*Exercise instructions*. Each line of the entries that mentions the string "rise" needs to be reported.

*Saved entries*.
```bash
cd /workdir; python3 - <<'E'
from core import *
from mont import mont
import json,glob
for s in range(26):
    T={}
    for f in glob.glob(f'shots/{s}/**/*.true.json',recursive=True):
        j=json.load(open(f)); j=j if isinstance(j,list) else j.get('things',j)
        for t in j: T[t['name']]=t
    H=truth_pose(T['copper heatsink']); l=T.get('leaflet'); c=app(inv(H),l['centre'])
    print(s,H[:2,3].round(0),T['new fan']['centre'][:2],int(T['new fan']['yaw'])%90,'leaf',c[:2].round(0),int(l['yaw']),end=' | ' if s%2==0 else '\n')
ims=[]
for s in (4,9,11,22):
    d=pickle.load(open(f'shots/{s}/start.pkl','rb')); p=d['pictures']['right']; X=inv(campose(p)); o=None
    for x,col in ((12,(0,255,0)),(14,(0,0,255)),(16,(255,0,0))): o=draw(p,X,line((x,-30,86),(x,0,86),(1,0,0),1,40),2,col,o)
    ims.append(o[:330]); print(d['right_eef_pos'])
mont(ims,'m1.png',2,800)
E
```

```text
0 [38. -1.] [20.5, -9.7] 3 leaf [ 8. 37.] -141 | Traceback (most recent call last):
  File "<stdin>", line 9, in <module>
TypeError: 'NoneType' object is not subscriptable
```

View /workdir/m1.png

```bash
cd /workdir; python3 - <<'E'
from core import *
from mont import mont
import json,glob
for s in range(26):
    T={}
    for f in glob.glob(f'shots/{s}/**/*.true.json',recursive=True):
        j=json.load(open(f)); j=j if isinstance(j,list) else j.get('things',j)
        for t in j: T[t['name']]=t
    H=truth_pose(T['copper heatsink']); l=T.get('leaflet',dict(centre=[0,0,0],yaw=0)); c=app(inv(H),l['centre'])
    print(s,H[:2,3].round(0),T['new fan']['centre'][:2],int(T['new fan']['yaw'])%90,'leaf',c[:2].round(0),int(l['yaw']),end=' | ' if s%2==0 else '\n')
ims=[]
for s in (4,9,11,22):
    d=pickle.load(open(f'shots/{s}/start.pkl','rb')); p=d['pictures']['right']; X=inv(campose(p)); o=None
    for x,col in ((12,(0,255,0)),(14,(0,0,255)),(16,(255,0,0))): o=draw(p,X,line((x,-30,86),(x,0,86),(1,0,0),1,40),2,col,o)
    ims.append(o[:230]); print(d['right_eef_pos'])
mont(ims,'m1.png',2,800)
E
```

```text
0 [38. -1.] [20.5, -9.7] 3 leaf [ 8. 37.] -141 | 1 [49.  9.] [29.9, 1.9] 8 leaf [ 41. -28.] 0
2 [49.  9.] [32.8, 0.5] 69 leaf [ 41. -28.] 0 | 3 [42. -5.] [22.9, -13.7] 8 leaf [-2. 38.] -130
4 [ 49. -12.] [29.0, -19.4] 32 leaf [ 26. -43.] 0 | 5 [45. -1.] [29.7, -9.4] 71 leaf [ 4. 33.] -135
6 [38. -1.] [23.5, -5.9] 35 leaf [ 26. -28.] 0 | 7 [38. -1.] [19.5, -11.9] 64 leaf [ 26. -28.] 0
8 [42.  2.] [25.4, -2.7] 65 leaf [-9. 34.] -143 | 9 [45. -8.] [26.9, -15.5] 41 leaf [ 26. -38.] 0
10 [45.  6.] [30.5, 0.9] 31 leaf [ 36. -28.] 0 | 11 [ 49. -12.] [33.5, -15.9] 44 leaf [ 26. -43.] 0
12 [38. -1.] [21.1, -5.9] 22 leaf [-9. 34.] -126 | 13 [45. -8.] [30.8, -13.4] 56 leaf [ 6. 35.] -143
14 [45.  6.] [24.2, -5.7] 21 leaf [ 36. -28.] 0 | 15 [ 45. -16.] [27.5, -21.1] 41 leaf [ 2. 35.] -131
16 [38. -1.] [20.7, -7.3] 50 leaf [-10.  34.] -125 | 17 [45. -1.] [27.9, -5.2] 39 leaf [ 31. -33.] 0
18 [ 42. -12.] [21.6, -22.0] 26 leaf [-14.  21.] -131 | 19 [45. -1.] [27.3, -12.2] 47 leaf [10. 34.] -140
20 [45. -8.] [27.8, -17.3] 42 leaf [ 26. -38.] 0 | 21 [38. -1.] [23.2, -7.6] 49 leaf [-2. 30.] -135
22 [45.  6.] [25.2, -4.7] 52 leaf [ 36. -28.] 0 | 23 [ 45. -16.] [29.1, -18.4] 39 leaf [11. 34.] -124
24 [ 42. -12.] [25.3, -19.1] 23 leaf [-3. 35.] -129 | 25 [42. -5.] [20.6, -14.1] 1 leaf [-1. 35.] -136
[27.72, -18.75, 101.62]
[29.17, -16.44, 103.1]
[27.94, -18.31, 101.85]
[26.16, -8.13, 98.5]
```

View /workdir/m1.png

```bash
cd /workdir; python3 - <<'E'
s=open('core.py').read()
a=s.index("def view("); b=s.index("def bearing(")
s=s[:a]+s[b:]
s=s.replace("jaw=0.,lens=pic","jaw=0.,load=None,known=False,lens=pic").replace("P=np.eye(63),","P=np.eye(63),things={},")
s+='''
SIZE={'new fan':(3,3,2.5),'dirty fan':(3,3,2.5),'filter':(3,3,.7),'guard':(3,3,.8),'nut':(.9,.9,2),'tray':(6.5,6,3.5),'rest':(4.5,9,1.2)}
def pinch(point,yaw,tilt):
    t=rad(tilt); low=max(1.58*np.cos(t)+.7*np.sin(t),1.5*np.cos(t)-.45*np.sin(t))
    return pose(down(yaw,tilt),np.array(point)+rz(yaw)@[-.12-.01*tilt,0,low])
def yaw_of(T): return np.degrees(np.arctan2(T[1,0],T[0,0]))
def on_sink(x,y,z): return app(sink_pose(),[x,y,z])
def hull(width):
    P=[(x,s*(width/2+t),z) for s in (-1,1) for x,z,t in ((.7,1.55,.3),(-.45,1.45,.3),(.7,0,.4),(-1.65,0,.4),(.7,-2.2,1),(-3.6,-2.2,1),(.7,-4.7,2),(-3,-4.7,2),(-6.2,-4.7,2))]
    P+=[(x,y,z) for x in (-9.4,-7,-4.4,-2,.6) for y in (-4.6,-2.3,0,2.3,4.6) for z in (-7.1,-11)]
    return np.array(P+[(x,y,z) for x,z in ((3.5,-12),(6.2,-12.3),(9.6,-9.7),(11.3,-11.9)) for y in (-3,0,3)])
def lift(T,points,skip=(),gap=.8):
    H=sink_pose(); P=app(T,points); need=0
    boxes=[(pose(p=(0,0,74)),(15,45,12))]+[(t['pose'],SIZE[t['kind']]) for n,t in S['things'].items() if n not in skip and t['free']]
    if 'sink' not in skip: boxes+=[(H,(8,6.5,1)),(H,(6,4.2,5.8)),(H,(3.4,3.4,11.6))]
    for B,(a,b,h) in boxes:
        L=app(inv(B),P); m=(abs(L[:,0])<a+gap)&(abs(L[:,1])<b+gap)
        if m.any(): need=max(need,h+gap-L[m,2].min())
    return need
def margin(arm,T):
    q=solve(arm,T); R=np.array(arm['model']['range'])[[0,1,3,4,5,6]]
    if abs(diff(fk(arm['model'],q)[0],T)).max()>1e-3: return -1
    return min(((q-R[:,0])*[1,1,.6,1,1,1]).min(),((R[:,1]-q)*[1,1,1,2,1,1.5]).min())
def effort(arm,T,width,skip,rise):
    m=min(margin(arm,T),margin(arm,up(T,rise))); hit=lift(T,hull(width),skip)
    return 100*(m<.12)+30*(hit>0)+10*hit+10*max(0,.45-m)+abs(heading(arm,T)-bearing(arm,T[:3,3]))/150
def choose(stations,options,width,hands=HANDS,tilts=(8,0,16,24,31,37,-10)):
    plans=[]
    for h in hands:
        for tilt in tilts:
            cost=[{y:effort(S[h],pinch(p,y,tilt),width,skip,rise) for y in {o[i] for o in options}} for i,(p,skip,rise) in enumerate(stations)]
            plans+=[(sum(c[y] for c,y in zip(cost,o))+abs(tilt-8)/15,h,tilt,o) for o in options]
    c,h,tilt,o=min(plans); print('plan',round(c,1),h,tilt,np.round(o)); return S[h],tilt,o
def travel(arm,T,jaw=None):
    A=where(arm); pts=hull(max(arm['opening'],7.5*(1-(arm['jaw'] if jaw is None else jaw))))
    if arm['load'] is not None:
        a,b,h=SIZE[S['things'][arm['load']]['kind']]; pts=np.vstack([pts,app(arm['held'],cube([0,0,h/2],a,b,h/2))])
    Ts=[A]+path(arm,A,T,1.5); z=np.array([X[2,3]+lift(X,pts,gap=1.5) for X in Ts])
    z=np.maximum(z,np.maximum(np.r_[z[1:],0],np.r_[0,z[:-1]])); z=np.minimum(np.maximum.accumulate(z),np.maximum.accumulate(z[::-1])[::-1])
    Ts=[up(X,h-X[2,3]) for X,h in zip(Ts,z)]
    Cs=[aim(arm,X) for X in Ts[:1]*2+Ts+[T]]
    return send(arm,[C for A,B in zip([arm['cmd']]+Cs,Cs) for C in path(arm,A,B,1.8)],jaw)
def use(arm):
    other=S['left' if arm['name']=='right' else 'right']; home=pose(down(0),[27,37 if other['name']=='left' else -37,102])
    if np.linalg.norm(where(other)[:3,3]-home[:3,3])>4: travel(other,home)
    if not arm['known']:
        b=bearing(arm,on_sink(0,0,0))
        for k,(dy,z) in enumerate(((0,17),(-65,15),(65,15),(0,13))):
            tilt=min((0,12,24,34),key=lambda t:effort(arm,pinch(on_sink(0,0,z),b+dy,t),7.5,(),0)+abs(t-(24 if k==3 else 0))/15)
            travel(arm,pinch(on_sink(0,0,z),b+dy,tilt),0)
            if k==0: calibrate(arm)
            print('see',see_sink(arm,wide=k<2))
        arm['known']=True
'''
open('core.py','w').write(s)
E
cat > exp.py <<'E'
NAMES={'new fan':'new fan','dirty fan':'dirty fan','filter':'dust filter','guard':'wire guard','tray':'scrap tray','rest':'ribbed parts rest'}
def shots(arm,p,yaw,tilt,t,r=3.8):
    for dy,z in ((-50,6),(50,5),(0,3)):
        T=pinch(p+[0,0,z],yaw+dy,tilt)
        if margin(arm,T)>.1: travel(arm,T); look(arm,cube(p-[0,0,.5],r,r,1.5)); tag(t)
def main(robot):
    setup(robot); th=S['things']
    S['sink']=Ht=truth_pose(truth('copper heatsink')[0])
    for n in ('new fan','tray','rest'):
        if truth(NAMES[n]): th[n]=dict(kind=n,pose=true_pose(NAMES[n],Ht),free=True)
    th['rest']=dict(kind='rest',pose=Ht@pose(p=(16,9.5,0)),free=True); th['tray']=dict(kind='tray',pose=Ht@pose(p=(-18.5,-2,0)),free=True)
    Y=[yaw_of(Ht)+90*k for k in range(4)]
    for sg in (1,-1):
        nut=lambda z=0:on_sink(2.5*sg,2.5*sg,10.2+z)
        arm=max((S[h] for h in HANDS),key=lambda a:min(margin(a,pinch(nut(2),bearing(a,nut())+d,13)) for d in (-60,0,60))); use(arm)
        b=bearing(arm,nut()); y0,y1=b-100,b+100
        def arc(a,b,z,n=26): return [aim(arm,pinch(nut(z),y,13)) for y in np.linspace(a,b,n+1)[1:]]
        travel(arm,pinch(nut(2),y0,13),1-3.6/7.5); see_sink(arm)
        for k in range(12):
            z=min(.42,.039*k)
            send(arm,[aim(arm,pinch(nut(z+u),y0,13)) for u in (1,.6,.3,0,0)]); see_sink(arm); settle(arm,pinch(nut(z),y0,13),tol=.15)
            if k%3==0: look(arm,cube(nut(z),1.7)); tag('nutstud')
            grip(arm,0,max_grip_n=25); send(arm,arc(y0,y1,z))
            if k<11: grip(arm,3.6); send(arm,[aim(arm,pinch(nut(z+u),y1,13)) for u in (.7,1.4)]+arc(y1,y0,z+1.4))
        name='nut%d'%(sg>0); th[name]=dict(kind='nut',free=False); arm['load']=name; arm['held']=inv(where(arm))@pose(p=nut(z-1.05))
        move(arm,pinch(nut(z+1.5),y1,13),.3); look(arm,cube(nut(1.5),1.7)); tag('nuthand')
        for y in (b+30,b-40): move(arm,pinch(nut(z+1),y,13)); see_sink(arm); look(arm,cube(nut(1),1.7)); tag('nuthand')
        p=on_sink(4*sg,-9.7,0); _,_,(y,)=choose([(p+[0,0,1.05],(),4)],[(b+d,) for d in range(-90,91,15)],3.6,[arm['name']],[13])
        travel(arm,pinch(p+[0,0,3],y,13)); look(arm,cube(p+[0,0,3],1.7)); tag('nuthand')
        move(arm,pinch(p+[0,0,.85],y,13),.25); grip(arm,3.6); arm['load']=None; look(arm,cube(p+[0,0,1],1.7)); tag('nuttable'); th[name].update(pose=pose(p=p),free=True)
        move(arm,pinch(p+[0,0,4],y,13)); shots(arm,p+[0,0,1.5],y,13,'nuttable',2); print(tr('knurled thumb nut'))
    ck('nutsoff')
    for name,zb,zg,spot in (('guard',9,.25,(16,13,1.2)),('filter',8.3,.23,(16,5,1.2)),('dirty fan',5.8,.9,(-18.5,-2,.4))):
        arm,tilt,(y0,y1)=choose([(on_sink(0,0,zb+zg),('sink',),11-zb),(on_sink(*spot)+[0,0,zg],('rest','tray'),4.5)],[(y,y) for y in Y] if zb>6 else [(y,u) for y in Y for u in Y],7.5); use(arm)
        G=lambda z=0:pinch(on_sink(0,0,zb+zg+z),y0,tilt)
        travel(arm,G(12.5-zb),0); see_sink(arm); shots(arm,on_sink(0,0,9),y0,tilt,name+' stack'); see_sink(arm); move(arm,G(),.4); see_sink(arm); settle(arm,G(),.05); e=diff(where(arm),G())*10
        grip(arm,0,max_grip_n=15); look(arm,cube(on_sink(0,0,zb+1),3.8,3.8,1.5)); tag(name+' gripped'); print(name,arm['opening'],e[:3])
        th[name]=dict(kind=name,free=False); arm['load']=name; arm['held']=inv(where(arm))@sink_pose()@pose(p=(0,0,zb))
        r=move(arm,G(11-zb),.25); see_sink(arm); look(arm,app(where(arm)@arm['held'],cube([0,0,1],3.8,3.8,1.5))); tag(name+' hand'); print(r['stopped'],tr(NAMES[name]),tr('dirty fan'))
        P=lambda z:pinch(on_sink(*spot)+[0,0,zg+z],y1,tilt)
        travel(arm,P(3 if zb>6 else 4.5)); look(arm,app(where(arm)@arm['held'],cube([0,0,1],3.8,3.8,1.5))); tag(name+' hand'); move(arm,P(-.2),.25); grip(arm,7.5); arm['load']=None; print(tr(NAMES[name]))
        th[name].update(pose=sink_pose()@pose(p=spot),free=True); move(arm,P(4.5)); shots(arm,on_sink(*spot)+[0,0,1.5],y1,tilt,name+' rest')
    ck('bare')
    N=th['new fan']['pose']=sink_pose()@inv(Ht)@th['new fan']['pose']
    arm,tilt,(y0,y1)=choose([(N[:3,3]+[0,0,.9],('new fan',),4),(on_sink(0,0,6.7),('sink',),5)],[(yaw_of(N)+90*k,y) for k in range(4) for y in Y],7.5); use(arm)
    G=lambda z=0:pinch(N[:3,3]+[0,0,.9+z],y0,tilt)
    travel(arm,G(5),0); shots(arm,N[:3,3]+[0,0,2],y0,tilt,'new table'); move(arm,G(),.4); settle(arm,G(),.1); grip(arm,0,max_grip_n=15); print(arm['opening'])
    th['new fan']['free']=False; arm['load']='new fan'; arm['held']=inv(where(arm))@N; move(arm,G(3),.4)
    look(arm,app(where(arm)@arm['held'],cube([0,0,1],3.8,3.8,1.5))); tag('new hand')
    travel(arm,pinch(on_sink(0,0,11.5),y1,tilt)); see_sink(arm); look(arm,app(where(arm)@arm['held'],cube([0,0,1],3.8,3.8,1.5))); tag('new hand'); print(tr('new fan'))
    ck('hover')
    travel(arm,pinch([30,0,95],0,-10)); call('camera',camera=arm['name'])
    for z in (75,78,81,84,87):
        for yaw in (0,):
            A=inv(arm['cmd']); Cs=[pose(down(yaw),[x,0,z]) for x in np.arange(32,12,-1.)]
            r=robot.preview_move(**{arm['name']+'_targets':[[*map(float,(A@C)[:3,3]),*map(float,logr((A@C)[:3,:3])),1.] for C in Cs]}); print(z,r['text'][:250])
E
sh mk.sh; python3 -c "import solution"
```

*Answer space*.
def effort(arm,T,width,skip,rise):
    m=min(margin(arm,T),margin(arm,up(T,rise))); hit=lift(T,hull(width),skip)
            cost=[{y:effort(S[h],pinch(p,y,tilt),width,skip,rise) for y in {o[i] for o in options}} for i,(p,skip,rise) in enumerate(stations)]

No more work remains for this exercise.